Sister Derr summed up the importance of action during this legislative session.  “None of us want to look in the mirror in late February and wish we would have met with our legislators, or meant to have called or written our legislators, or should have asked our families to contact the legislators. No, each of us must to be able to look in the mirror and say, I gave it everything I had, I worked it hard, I helped mobilize my co-workers, family, and neighbors to protect workers and our communities….and with all of us working together, that’s how we were able to defeat anti-worker legislation like ‘right-to-work-for-less’.”

(Public Safety members headed to the Roundhouse to hear the Department of Corrections present its budget request to the Legislative Finance Committee)

(Public Safety members meeting with legislators at the Roundhouse to the Department of Corrections present to the Legislative Finance Committee)

This is a fantastic learning and networking experience,” said Albuquerque 911 Dispatcher Michael Dorin, president of City of Albuquerque Clerical and Technical Workers’ Union Local 2962. “I guarantee you that Local 2962 will have a larger contingency next year!”

"Participation in the Blue Breakfast increases every year. There is no better way for AFSCME members to learn than from each other,” said Rob Trombley, public safety coordinator for AFSCME Council 18.

(pictured: Rob Trombley, public safety coordinator, AFSCME Council 18)

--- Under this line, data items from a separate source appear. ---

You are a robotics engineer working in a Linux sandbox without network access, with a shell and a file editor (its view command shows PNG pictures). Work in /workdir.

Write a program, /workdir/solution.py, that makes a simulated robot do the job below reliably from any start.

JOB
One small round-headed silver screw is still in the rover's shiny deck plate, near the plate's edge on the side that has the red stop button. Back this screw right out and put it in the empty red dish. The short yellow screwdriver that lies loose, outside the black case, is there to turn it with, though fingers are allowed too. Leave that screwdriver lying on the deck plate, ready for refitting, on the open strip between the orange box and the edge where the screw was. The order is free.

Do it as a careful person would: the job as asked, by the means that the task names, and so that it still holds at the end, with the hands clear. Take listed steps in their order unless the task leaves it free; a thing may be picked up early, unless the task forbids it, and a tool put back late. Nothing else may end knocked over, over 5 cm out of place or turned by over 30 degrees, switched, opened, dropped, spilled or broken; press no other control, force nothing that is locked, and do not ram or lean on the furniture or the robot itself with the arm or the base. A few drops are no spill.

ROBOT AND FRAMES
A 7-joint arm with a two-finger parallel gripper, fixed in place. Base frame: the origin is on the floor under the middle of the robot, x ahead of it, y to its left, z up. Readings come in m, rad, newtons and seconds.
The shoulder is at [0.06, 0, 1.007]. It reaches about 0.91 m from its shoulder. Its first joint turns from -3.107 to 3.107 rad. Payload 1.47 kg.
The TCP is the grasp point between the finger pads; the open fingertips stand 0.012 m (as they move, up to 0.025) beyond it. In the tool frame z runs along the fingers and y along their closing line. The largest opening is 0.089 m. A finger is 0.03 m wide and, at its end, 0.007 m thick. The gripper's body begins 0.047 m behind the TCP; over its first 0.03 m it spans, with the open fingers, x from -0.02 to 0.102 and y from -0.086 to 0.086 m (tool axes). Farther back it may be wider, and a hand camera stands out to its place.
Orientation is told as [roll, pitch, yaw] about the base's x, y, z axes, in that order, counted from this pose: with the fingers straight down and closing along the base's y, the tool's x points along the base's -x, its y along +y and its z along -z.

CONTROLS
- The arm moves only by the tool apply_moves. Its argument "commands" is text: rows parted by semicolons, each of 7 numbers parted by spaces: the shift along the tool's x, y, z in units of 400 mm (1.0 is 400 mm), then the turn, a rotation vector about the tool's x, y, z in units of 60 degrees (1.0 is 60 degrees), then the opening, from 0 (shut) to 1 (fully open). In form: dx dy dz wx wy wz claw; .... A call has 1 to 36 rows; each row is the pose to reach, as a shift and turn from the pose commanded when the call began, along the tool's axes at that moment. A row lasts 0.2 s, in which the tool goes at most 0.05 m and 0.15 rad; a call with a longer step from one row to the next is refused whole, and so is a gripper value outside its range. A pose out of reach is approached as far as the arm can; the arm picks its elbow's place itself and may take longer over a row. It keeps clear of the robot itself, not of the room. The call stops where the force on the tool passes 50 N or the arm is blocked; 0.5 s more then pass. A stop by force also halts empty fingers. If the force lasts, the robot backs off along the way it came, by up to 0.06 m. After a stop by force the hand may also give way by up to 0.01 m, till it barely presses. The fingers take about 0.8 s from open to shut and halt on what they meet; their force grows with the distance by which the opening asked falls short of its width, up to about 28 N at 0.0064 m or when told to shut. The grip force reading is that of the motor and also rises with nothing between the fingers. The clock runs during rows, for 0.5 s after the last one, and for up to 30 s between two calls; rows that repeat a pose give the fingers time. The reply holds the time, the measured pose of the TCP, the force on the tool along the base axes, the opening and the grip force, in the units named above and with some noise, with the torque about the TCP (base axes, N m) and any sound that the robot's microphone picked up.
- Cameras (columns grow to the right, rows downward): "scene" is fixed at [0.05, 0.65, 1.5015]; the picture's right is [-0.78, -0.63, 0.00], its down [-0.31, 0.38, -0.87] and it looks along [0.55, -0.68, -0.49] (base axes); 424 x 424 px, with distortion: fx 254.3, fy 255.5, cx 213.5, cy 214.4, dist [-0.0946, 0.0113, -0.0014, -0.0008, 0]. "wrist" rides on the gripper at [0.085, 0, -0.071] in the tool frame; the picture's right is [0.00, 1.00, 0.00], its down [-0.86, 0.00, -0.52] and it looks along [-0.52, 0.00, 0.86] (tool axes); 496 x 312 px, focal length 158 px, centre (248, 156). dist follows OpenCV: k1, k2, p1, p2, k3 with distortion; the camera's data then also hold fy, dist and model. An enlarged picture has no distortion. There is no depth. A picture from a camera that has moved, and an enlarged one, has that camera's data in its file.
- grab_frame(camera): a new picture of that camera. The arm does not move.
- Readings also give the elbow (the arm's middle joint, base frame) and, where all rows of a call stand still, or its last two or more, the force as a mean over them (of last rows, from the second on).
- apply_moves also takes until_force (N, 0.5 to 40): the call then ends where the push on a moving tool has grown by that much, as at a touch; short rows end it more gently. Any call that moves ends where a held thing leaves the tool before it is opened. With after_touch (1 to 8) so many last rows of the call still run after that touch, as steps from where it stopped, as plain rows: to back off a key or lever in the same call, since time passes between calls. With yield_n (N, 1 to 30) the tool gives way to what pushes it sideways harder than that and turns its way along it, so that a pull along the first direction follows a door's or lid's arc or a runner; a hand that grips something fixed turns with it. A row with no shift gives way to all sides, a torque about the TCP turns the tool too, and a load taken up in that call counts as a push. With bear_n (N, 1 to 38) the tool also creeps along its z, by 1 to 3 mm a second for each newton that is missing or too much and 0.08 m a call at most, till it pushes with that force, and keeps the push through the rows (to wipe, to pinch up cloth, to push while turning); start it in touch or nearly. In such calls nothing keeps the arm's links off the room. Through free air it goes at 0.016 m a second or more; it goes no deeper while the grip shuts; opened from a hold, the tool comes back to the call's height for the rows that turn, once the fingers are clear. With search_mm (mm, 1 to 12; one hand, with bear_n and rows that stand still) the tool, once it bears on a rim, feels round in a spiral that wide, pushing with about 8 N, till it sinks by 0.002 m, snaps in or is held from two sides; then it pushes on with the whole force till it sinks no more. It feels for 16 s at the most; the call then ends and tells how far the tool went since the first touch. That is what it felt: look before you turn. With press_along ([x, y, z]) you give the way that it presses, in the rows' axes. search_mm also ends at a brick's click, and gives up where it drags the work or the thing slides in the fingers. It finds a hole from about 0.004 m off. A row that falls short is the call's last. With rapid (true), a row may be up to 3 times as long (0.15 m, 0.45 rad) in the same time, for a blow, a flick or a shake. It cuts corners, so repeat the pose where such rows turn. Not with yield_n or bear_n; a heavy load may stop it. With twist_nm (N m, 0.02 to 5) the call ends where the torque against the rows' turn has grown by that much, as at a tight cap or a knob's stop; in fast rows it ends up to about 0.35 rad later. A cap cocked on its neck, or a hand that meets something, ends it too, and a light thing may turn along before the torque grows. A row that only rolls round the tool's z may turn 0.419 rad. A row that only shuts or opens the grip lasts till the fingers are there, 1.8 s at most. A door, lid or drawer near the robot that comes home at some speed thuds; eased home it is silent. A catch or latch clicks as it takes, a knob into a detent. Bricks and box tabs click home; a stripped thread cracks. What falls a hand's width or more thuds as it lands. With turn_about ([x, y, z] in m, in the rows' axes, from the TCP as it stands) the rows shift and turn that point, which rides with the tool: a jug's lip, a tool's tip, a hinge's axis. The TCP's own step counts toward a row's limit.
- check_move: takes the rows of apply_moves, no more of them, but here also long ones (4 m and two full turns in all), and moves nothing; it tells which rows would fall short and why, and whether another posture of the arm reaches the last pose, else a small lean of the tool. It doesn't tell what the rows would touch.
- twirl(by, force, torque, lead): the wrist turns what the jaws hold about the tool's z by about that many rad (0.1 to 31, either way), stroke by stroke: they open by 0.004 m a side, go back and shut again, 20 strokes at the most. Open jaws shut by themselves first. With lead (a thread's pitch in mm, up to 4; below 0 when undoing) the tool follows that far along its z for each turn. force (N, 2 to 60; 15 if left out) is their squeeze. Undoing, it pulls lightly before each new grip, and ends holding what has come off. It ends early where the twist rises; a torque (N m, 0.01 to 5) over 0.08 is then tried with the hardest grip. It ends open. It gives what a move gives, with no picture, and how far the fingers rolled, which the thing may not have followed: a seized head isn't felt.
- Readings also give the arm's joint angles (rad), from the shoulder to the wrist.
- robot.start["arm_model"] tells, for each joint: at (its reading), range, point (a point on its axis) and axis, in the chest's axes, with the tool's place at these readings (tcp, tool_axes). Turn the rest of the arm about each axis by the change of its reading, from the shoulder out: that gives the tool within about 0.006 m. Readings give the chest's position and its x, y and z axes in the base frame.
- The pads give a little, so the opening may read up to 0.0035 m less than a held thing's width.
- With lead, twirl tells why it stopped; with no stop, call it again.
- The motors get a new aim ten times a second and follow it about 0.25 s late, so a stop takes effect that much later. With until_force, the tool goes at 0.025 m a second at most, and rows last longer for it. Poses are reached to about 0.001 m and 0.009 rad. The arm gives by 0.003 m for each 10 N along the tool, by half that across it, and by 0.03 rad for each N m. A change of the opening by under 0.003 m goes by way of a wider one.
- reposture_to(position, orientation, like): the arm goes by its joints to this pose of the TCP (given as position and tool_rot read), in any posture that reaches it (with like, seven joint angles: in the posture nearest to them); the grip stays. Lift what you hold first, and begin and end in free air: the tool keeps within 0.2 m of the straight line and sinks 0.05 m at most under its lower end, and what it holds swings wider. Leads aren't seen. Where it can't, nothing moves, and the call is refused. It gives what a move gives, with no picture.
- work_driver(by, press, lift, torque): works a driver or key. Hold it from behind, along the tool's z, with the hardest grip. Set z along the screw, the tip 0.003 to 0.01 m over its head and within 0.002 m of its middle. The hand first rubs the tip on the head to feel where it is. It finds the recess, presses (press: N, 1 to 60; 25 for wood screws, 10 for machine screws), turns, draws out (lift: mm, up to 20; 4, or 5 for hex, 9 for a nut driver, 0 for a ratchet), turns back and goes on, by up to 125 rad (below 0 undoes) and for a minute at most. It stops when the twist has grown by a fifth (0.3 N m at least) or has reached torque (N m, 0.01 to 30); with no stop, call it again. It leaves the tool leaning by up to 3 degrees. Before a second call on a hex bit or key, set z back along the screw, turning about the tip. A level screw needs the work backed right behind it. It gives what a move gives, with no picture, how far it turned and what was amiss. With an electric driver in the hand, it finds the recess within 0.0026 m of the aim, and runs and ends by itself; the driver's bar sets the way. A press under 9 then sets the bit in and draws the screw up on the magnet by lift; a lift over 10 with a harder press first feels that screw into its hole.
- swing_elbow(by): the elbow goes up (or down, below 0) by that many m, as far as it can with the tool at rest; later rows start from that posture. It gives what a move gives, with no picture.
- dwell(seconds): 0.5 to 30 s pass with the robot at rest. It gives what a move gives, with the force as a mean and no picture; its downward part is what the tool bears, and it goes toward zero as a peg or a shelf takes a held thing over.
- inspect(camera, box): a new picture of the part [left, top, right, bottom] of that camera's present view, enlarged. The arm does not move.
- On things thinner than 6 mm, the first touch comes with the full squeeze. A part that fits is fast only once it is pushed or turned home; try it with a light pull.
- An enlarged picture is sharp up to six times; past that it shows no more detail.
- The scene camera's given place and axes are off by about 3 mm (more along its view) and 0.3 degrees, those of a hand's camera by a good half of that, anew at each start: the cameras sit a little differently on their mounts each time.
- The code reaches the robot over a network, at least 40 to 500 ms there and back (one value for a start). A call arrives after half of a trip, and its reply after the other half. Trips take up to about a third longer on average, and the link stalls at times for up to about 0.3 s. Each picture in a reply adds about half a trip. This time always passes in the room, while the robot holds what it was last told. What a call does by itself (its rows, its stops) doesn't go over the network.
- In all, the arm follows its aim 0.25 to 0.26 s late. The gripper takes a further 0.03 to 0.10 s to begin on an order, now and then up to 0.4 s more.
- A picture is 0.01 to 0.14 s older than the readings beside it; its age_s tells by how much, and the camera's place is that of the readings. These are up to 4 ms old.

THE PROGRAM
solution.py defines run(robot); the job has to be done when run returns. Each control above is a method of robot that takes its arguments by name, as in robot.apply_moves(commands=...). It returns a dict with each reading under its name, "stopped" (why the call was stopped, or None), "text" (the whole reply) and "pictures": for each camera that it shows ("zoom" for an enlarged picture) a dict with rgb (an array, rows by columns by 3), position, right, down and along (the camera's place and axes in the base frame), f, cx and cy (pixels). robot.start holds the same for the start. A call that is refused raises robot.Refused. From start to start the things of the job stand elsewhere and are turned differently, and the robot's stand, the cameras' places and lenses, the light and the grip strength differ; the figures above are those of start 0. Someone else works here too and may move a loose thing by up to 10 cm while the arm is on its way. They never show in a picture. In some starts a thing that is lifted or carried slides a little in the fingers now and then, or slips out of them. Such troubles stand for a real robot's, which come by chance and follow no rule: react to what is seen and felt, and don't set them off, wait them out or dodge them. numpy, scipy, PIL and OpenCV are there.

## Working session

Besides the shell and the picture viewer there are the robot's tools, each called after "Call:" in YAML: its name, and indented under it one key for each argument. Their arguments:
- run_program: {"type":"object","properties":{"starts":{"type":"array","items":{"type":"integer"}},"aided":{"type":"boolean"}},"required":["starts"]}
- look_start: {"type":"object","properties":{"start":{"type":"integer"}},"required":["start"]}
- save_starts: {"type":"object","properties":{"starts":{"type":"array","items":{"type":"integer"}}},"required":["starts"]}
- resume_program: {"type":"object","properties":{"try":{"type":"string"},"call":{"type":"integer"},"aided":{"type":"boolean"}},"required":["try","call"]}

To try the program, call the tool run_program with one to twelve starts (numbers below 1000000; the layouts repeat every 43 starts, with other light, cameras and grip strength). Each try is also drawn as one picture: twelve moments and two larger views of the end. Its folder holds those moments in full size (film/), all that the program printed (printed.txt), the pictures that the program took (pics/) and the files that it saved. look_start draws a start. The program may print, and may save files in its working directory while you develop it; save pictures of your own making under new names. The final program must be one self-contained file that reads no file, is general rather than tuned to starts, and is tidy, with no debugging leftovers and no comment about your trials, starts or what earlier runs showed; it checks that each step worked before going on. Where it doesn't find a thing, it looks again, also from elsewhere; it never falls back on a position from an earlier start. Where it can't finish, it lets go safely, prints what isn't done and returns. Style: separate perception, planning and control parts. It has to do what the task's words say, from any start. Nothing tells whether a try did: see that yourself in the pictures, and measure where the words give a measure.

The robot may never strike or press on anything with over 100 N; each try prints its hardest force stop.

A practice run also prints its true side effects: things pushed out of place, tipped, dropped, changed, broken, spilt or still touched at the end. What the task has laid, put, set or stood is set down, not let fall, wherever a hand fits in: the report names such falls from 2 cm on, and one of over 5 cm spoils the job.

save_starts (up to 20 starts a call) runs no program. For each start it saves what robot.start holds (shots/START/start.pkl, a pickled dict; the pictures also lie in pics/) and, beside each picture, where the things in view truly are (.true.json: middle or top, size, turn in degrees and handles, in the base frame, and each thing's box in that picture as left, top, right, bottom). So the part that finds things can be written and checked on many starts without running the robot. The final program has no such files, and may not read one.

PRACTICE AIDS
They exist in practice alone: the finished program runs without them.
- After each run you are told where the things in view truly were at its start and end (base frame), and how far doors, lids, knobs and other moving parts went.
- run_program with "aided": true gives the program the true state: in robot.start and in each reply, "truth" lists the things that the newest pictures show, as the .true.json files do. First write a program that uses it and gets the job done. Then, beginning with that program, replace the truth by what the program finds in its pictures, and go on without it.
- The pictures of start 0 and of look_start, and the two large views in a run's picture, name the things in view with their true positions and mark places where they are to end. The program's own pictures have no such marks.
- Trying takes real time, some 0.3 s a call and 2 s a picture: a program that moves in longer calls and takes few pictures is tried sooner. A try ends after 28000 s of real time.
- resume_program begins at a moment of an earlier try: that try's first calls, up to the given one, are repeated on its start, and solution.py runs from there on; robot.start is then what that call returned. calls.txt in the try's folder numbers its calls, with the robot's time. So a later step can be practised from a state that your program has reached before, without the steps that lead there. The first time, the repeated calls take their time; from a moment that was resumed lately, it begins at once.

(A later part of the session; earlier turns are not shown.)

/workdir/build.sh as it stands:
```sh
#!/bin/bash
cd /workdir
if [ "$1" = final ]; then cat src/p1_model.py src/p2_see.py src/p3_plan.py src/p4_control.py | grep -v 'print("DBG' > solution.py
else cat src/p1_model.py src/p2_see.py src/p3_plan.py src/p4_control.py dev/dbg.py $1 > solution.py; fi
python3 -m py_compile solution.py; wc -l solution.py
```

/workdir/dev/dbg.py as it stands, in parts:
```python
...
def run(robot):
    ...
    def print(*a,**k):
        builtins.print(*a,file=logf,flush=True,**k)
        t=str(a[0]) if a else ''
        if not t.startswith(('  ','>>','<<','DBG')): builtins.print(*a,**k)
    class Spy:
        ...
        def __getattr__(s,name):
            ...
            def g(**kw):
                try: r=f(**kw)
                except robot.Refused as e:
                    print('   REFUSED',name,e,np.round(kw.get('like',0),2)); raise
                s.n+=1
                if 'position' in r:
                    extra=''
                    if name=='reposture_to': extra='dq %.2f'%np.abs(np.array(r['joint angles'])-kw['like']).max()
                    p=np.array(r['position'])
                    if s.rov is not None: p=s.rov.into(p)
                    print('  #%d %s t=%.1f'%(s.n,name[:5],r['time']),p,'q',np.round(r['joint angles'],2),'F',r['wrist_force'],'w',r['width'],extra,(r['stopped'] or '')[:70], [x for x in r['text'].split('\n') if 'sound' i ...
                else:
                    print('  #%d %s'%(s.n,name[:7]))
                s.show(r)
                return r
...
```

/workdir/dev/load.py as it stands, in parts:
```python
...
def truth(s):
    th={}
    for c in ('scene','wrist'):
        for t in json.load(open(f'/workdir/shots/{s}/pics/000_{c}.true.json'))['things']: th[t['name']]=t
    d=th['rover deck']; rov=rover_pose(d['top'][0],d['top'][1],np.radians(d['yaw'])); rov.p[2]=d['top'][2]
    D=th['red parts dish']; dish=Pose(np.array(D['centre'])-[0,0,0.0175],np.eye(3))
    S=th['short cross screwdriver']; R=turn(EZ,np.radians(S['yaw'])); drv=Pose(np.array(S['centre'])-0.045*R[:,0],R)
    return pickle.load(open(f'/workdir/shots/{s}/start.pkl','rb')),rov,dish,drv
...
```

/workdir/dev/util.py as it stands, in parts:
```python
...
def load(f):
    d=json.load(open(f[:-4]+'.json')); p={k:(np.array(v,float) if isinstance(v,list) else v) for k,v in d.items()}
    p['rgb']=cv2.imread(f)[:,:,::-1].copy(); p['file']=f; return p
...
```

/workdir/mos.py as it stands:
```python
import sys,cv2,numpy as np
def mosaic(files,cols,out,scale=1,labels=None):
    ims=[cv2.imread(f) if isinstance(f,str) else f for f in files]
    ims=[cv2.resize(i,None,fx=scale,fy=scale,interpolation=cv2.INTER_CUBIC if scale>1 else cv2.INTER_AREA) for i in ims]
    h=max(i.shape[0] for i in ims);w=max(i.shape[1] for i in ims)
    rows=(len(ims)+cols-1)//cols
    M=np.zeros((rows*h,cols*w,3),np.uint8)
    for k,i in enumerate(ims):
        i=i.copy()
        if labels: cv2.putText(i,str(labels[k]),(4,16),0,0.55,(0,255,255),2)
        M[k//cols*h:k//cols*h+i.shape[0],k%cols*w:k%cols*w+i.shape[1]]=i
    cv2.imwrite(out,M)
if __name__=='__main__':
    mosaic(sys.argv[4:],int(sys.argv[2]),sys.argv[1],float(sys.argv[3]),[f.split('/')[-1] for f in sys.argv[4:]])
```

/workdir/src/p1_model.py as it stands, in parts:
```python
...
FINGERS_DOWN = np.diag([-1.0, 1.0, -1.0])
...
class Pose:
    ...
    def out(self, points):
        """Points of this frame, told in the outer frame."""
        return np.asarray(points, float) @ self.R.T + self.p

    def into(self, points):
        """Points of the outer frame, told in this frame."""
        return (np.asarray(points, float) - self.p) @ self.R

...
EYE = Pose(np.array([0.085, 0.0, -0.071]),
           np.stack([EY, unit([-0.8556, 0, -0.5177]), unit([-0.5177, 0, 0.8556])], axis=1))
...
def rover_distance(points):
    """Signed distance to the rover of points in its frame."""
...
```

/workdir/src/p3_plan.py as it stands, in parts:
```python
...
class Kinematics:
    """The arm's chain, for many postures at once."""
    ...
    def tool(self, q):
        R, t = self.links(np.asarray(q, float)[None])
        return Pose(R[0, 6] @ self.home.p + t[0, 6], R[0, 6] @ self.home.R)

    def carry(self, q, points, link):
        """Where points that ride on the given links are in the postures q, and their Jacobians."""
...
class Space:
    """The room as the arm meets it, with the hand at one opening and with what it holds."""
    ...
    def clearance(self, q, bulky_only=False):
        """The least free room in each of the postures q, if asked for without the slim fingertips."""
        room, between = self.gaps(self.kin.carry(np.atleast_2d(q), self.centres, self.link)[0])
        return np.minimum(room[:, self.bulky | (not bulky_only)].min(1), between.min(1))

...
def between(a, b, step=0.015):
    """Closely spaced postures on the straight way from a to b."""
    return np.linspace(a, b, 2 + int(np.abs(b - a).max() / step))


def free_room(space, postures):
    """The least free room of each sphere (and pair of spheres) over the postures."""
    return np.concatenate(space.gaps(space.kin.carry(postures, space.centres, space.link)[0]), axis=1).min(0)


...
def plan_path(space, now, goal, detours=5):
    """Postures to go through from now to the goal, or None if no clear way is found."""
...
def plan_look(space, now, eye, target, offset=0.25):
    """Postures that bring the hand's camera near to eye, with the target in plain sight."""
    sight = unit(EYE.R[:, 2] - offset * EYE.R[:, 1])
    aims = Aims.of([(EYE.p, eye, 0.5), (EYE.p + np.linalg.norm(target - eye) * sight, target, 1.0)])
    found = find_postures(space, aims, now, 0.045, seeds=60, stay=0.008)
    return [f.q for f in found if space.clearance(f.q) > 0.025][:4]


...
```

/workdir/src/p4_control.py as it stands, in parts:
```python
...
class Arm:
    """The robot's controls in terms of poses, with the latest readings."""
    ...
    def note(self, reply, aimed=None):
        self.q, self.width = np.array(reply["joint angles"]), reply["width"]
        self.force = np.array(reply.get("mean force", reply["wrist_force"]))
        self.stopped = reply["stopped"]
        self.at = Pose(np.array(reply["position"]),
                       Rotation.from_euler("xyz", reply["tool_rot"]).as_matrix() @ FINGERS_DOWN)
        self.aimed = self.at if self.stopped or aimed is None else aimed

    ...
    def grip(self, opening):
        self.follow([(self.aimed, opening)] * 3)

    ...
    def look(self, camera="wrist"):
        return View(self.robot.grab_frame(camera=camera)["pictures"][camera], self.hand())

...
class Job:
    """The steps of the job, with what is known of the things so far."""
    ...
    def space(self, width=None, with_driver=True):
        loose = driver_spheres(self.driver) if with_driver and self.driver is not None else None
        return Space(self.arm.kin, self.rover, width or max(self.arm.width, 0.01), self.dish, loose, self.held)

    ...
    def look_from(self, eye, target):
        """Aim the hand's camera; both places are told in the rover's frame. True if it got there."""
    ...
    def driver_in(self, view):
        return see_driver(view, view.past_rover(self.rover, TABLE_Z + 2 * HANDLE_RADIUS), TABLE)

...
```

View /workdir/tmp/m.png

And there was a bit of fun, too. Two locals and three members were recipients of $50 gift cards provided by AFSCME Council 18’s labor insurance carrier, American Income life. The gift cards were awarded as follows:

Highest percentage of membership: Bernalillo County Court Security Officers’ Local 1661

Highest number of new PEOPLE members in 2015: NM State Correctional Officers’ Union Local 3422, Central Chapter

Recognition of the hard work by the two co-chairs of Council 18’s Public Safety Steering Committee: Sammy Marquez, president, Espanola Police Officers’ Union Local 923, and Daniel Dore, executive board member, MDC Corrections Officers’ Union Local 2499

Raffle winner: Erica Martinez, member, Bernalillo County Youth Services Center Corrections Officers’ Union, Local 1536.

Council 18’s Public Safety Blue Breakfast & Lobby Day is held each year during the legislative session. It is open to all AFSCME public safety members so plan to attend next year!